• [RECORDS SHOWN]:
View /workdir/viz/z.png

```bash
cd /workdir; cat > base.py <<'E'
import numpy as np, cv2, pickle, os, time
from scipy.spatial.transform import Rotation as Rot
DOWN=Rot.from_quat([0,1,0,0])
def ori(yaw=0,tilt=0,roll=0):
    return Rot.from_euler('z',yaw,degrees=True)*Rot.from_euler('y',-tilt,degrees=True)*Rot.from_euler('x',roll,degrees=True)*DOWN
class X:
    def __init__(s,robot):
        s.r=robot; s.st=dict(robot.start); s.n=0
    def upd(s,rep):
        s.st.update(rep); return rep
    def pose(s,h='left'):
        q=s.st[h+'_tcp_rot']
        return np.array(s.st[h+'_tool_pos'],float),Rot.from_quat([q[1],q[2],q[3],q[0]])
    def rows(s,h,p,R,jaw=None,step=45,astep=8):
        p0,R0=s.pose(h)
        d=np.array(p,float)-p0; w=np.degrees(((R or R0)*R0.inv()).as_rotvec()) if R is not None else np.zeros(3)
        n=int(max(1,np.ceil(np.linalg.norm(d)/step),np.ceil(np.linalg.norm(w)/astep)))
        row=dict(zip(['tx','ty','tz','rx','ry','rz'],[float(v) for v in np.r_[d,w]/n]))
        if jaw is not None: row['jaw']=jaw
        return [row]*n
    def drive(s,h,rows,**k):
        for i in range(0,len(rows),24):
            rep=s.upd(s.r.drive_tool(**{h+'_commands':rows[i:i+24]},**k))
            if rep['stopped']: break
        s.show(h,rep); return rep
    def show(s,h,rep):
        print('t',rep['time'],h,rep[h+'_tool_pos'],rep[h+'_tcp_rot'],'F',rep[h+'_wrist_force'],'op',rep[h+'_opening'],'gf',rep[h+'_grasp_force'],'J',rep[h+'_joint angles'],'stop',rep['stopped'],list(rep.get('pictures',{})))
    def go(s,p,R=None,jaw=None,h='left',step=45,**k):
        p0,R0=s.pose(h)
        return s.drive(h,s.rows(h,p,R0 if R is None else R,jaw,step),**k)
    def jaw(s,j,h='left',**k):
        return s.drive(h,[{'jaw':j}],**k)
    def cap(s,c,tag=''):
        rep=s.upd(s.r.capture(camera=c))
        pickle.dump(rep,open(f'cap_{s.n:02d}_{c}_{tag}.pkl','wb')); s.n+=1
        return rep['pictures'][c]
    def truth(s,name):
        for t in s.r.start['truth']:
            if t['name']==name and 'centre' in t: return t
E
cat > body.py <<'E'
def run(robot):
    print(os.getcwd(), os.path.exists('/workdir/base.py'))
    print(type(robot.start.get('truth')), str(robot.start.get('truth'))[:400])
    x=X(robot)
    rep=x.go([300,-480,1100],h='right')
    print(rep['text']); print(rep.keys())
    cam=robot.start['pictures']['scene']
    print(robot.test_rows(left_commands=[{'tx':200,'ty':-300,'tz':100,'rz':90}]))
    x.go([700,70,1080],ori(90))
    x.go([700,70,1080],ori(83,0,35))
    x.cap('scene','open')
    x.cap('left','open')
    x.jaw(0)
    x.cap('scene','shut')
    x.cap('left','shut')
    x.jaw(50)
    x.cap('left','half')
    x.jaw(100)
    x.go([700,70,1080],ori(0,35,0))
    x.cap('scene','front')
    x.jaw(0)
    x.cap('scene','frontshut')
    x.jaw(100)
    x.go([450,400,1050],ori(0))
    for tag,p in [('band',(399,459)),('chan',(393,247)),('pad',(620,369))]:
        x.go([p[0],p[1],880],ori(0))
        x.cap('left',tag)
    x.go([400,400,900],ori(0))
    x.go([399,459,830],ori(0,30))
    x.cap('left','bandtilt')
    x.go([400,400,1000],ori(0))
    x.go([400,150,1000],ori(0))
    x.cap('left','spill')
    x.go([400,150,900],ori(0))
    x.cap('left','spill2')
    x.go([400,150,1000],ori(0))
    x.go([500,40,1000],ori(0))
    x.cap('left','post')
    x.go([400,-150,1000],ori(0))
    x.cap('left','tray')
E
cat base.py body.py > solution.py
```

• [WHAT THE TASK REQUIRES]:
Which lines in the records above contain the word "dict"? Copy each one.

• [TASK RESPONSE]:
        s.r=robot; s.st=dict(robot.start); s.n=0
        row=dict(zip(['tx','ty','tz','rx','ry','rz'],[float(v) for v in np.r_[d,w]/n]))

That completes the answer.